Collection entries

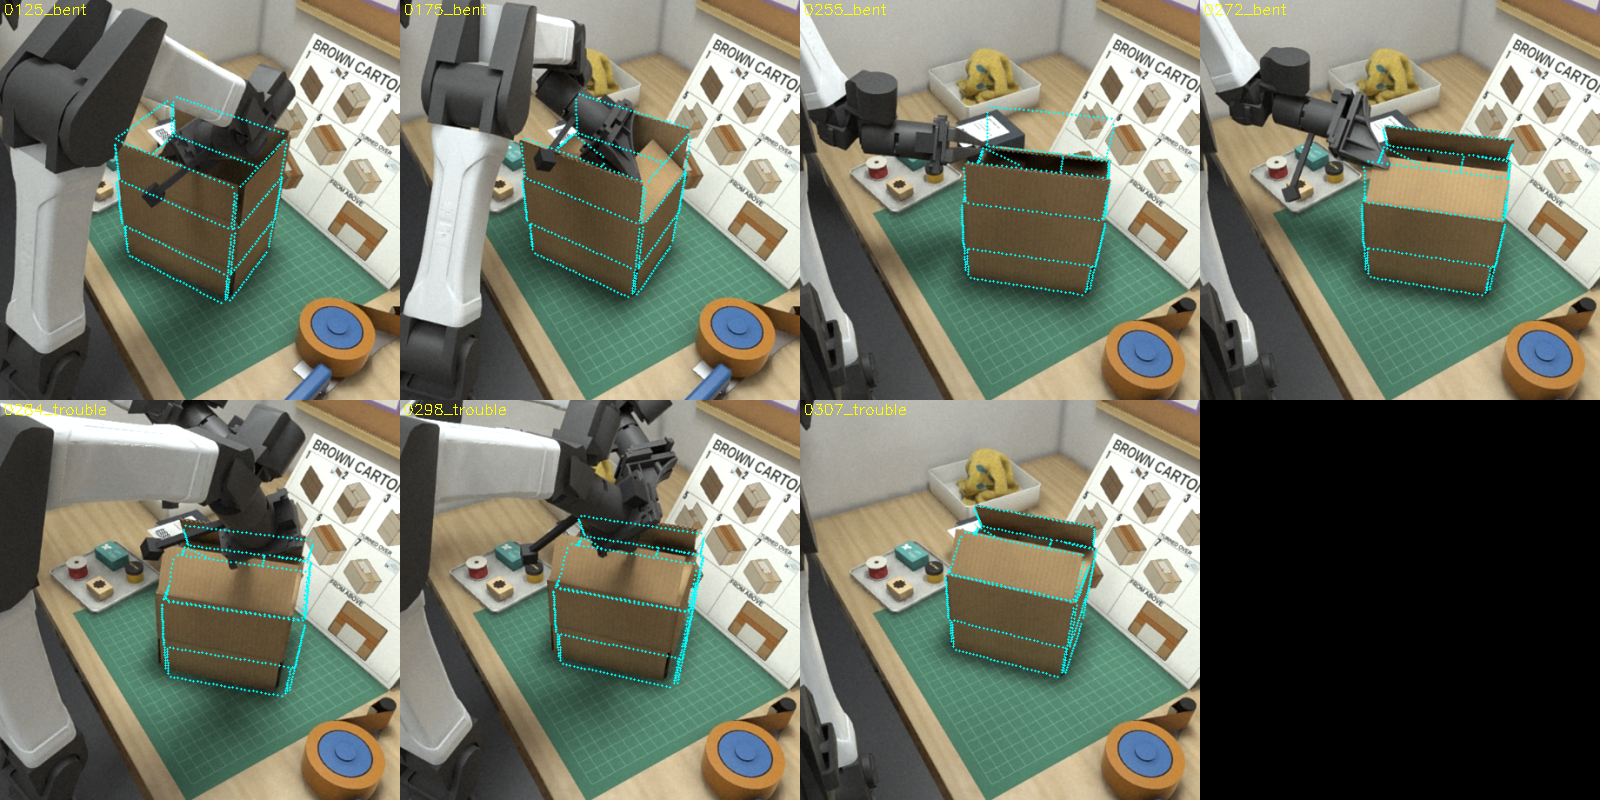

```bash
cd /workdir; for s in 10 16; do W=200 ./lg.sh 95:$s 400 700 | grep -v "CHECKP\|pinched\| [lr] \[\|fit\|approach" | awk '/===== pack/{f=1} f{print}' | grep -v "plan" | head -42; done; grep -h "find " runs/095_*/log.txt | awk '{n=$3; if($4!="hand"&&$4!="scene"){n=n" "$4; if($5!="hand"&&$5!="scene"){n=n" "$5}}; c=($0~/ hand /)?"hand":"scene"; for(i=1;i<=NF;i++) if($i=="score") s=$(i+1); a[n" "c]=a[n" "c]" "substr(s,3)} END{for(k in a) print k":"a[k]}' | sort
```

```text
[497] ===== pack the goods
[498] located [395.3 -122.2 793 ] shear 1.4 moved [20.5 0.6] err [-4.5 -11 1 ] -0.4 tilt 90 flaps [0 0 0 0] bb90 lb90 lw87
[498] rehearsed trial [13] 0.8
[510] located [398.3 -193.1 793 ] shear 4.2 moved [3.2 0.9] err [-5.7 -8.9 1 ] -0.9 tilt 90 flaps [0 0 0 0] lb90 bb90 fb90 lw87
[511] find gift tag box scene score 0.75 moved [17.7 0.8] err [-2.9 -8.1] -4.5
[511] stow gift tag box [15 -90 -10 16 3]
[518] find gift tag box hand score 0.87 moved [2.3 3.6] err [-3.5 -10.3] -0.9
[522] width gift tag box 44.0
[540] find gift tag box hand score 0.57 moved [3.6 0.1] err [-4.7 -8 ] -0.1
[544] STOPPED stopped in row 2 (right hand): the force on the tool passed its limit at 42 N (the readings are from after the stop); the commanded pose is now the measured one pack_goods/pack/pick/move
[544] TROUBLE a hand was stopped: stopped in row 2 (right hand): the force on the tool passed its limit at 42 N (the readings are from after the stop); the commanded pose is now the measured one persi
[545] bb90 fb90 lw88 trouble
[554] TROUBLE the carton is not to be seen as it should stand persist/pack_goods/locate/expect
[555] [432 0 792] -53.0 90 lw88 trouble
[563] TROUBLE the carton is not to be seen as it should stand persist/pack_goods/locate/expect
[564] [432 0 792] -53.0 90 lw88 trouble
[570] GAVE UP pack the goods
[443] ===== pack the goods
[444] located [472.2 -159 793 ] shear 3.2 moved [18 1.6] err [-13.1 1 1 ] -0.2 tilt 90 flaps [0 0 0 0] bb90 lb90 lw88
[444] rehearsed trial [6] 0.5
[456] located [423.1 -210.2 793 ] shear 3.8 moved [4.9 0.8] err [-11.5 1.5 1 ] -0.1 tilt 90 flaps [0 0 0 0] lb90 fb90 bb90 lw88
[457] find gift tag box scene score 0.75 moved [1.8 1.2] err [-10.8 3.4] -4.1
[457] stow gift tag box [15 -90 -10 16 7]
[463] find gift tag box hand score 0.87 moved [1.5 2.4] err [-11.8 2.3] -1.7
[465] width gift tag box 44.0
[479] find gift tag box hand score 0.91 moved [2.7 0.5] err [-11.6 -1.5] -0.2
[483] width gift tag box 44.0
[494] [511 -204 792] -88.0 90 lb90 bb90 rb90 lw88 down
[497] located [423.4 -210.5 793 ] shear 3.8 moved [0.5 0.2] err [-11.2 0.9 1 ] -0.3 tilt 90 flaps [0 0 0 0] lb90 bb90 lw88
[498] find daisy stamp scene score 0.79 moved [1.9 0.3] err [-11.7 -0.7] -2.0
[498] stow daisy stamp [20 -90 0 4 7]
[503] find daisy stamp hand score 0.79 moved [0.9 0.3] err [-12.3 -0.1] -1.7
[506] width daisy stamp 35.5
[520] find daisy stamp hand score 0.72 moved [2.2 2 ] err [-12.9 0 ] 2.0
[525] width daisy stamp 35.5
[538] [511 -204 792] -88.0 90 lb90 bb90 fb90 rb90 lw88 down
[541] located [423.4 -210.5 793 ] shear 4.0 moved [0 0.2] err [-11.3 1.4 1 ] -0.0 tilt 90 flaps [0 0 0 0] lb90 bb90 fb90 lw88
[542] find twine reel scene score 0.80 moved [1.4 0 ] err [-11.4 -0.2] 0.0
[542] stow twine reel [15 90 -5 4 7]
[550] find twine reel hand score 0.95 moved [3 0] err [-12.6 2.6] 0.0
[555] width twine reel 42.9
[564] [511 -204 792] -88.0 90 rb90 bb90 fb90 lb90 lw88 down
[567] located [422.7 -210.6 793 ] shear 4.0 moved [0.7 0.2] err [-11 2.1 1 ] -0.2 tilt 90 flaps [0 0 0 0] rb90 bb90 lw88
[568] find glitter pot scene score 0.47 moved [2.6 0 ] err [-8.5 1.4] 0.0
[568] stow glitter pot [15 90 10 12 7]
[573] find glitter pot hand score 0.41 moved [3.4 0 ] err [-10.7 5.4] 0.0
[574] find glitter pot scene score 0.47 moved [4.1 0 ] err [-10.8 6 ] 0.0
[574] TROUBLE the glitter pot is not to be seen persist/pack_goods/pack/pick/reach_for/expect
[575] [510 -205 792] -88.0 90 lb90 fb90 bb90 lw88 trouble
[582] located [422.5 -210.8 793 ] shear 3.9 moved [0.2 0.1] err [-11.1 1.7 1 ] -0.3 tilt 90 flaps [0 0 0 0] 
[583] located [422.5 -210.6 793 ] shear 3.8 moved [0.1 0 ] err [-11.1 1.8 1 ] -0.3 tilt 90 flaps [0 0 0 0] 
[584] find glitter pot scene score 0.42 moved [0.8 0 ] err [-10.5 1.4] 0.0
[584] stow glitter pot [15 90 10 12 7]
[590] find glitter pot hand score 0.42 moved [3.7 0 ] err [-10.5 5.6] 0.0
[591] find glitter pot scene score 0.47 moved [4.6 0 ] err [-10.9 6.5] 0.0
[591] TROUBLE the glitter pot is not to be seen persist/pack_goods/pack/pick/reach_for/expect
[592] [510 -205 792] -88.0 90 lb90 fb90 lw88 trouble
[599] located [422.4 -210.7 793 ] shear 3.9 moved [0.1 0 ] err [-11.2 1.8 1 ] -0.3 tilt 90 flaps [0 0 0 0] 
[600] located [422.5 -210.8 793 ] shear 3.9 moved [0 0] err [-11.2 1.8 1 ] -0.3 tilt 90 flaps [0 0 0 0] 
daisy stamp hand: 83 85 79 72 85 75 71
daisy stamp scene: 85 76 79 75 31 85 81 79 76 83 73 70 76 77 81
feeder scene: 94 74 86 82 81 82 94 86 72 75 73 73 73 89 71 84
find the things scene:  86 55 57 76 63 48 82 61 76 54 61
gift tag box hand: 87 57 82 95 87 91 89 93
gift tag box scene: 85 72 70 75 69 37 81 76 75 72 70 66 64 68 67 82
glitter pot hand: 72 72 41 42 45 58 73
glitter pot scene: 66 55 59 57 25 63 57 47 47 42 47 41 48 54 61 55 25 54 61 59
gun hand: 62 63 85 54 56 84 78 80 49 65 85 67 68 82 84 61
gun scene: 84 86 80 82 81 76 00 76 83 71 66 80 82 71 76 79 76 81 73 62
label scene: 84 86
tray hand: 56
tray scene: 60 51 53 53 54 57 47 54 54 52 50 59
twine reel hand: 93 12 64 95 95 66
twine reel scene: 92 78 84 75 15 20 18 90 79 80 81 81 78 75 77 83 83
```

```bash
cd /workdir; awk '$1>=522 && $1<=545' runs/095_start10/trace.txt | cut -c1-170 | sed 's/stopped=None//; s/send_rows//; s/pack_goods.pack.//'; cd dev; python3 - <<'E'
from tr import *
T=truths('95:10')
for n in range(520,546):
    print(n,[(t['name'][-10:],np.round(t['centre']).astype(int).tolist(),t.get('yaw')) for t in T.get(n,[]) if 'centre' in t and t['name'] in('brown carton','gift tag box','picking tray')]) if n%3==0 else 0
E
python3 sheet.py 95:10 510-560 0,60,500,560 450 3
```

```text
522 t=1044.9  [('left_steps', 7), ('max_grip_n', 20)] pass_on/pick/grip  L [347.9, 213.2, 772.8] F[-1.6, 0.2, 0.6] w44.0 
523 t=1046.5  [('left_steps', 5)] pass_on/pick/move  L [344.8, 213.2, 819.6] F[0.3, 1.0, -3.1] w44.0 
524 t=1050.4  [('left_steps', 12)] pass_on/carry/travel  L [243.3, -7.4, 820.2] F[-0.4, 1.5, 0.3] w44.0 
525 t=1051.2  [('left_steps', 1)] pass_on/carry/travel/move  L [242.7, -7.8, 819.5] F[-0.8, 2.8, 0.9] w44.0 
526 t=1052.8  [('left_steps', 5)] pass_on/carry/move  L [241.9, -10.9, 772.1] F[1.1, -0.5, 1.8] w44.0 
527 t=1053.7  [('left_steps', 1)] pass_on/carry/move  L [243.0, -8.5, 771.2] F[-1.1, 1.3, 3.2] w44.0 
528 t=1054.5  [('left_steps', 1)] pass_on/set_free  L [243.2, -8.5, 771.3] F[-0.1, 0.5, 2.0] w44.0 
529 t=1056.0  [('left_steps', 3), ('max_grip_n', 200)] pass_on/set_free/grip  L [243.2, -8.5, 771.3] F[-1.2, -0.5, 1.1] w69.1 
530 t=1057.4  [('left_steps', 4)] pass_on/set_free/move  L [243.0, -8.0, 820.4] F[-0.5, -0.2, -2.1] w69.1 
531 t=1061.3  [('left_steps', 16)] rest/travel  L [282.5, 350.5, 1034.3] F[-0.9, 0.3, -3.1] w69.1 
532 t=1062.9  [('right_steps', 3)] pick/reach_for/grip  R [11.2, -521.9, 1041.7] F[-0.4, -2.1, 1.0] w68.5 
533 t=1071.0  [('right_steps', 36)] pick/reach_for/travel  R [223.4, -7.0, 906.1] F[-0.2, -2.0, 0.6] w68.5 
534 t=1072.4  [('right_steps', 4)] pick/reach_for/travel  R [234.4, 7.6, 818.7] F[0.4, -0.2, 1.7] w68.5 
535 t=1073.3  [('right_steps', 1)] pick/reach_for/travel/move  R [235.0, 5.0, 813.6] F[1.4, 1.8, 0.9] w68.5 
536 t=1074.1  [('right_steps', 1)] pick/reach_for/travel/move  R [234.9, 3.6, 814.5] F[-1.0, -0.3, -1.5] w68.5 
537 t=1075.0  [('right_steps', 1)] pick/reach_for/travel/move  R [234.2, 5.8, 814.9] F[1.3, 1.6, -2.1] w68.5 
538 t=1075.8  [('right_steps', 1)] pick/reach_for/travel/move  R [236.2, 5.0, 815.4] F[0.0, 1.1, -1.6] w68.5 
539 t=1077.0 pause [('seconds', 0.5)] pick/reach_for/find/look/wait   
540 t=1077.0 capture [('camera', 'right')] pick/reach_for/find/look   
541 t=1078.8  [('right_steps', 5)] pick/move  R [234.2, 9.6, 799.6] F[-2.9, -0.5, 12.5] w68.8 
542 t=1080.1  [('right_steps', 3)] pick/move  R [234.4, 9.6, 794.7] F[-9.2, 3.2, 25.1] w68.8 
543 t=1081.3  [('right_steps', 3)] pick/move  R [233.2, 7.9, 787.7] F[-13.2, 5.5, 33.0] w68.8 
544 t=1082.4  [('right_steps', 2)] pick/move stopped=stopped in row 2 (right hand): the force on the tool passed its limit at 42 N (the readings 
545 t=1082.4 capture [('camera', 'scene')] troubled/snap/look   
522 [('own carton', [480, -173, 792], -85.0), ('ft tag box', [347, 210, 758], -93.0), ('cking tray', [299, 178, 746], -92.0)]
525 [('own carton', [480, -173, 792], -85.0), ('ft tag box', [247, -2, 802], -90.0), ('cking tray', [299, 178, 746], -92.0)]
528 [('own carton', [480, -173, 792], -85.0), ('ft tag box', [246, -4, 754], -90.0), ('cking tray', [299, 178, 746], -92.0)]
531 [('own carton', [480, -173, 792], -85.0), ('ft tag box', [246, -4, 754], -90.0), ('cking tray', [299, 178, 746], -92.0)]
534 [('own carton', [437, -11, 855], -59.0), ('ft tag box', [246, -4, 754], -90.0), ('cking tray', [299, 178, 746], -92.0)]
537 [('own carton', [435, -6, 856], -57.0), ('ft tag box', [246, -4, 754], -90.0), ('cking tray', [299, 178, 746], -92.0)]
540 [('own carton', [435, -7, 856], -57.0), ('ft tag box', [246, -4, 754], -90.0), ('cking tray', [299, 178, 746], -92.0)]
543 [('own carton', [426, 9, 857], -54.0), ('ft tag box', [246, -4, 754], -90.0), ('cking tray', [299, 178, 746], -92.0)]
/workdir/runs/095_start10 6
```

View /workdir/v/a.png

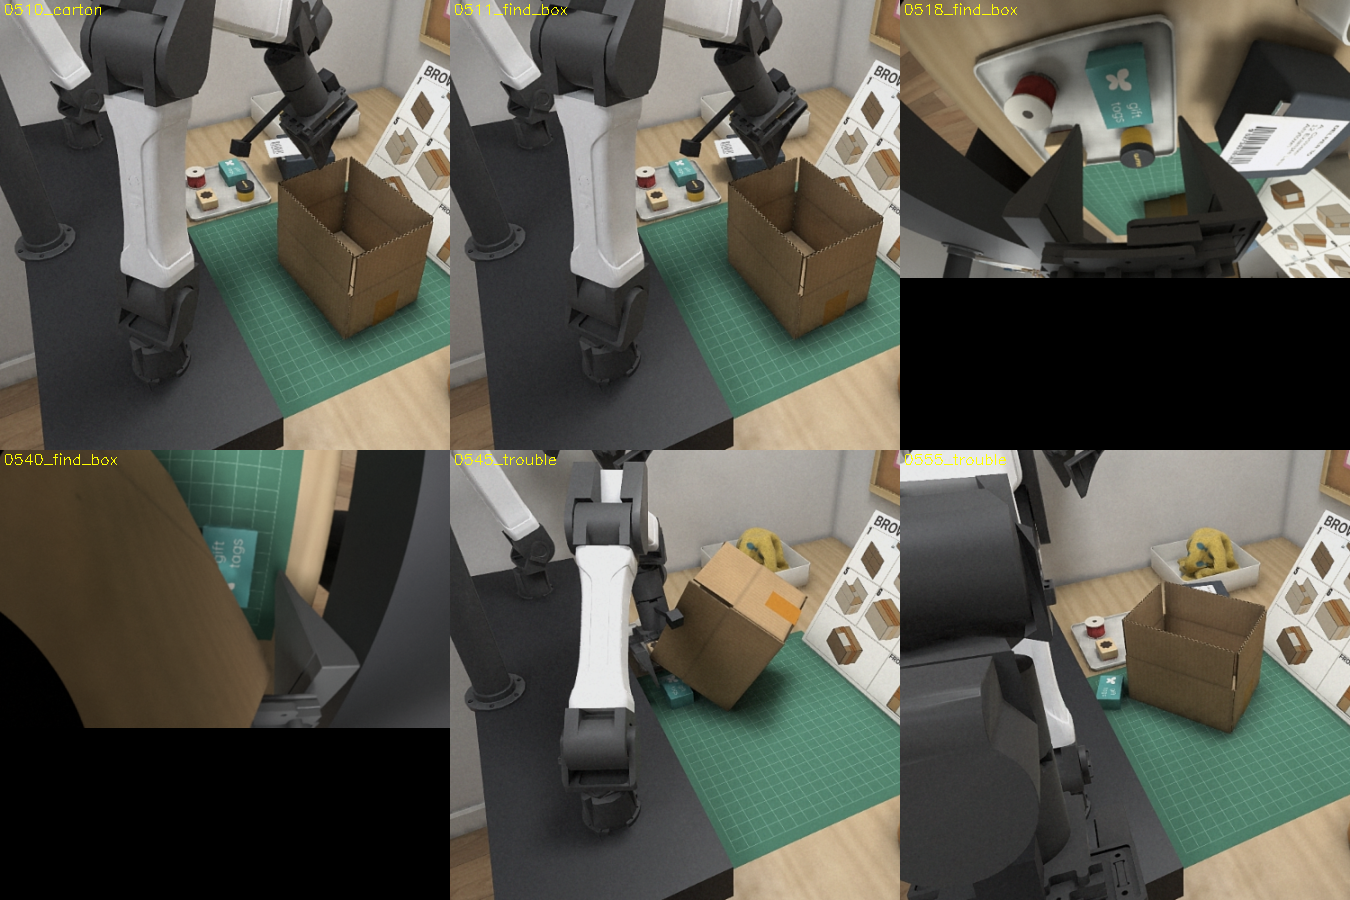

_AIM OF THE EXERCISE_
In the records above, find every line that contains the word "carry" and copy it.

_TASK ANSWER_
524 t=1050.4  [('left_steps', 12)] pass_on/carry/travel  L [243.3, -7.4, 820.2] F[-0.4, 1.5, 0.3] w44.0 
525 t=1051.2  [('left_steps', 1)] pass_on/carry/travel/move  L [242.7, -7.8, 819.5] F[-0.8, 2.8, 0.9] w44.0 
526 t=1052.8  [('left_steps', 5)] pass_on/carry/move  L [241.9, -10.9, 772.1] F[1.1, -0.5, 1.8] w44.0 
527 t=1053.7  [('left_steps', 1)] pass_on/carry/move  L [243.0, -8.5, 771.2] F[-1.1, 1.3, 3.2] w44.0 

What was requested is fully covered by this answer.